Buffer Types¶
melissa.server.deep_learning.buffer.BufferType¶
Bases: IntEnum
Enum representing the different types of buffer strategies available for sampling.
- FIFO = 0
- FIRO = 1
- Reservoir = 2
- FIFOEvictReservoir = 3
- SimPairedReservoir = 4
- BatchReservoir = 5
Creating a buffer¶
melissa.server.deep_learning.buffer.make_buffer(buffer_size, buffer_t=BufferType.FIFO, per_server_watermark=None, pseudo_epochs=None, sweep_size=None, nb_time_steps=None, comm_size=1, metric_logger=None, use_legacy=False)
¶
Factory function to create different types of buffers based on the specified buffer type.

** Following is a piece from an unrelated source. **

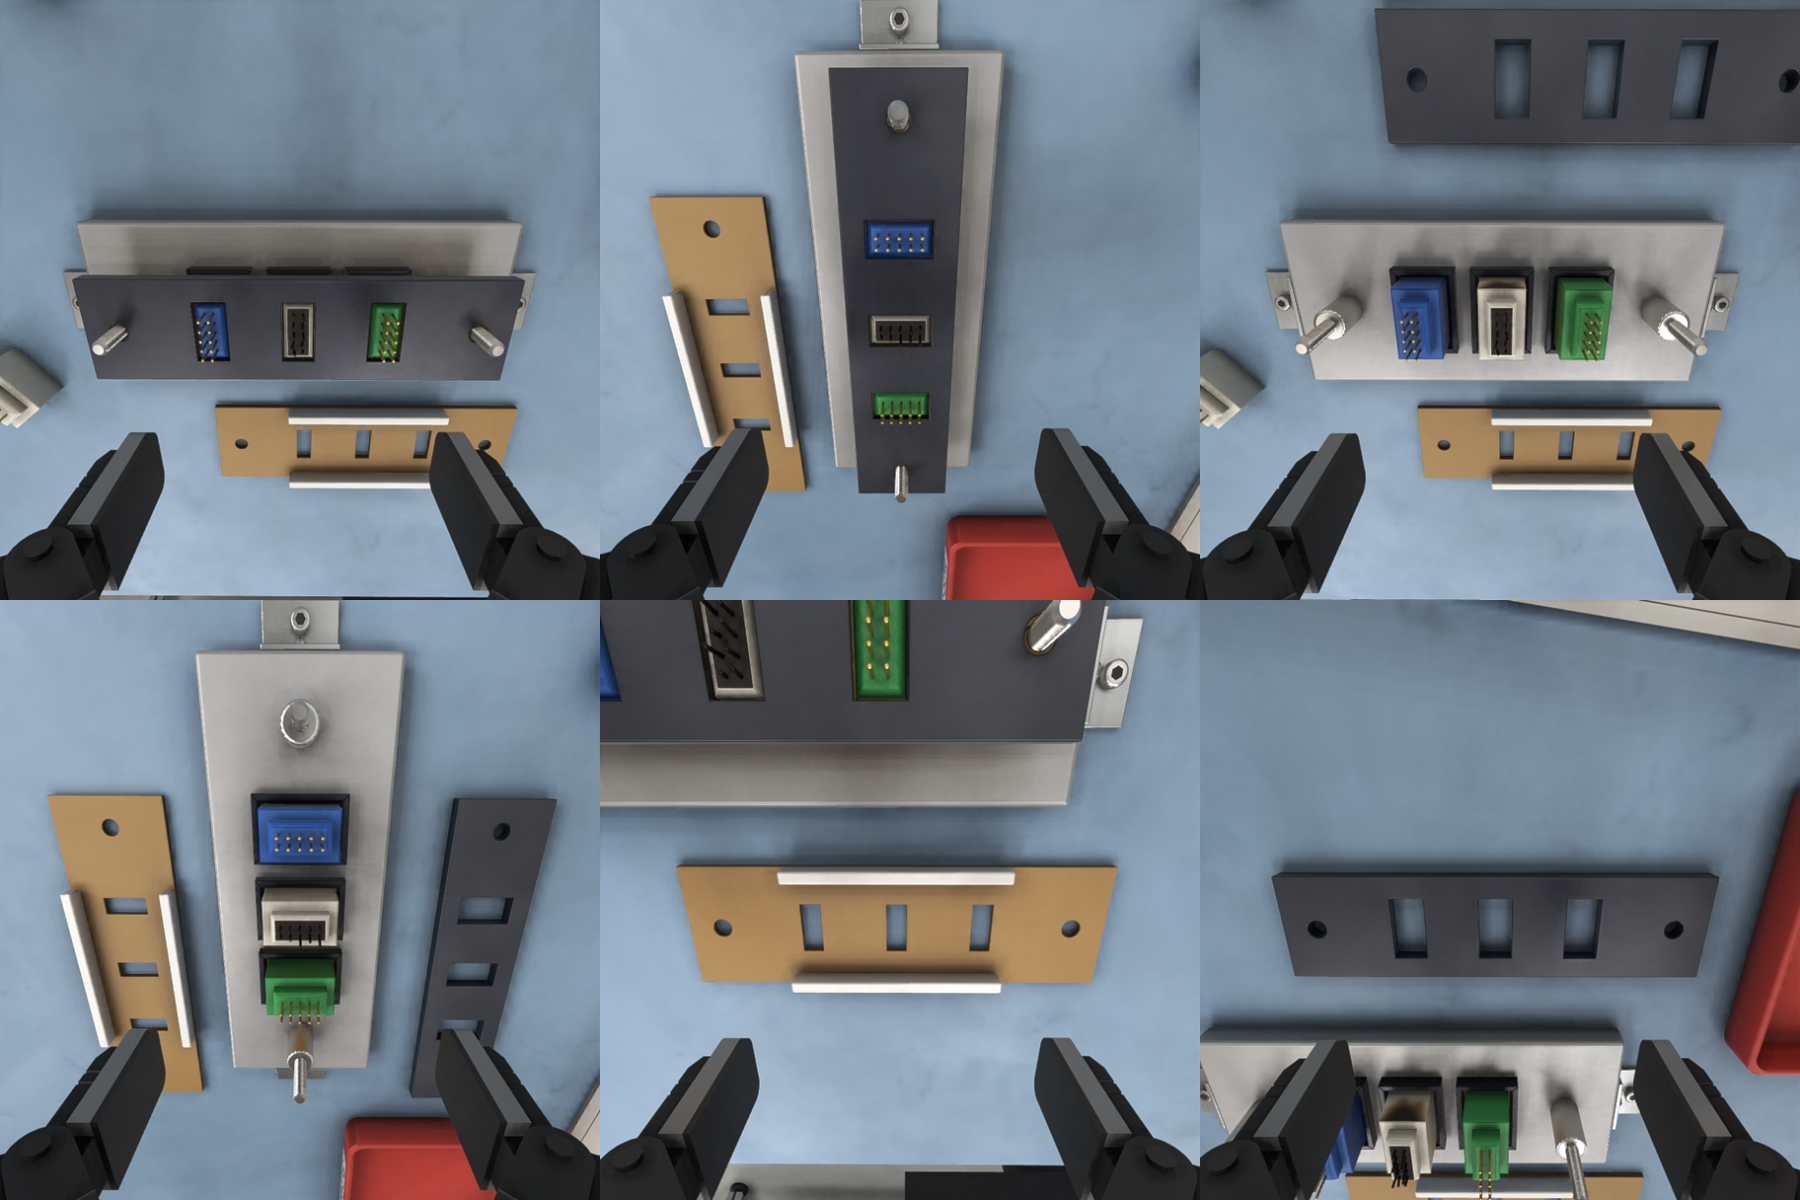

This function initializes and returns a buffer (queue) object based on the given buffer size
and type. The function raises a ValueError if the necessary parameters
are not provided for the selected buffer type.
Parameters¶
- buffer_size (
int): The maximum size of the buffer. - buffer_t (BufferType, optional): The type of buffer to create.
Default is
BufferType.FIFO. - per_server_watermark (
int, optional): A threshold used forReservoirandFIRObuffers. - pseudo_epochs (
int, optional): The number of iterations forFIROpseudo-offline mode. - sweep_size (
int, optional): The number of distinct simulation trajectories. - nb_time_steps (
int, optional): The number of time steps per simulation trajectory. - comm_size (
int, optional): The number of parallel processes or threads. - metric_logger (
BaseLogger, optional): Existing logger used for additional buffer-specific metrics logging. - use_legacy (
bool, False): Revert to the original legacy version instead.
Returns¶
BaseQueueLegacy | PolicyQueue: A buffer object of the specified type.
Buffer Classes¶
melissa.server.deep_learning.buffer.FIFO¶
melissa.server.deep_learning.buffer.FIRO¶
melissa.server.deep_learning.buffer.Reservoir¶
Bases: PolicyQueue[ListStorage]
A policy-driven queue specifically configured for reservoir sampling algorithms.
melissa.server.deep_learning.buffer.FIFOEvictReservoir¶
Bases: PolicyQueue[ListStorage]
A buffer that evicts the oldest data (FIFO) on write and allows random multiple reads of the same data (Reservoir).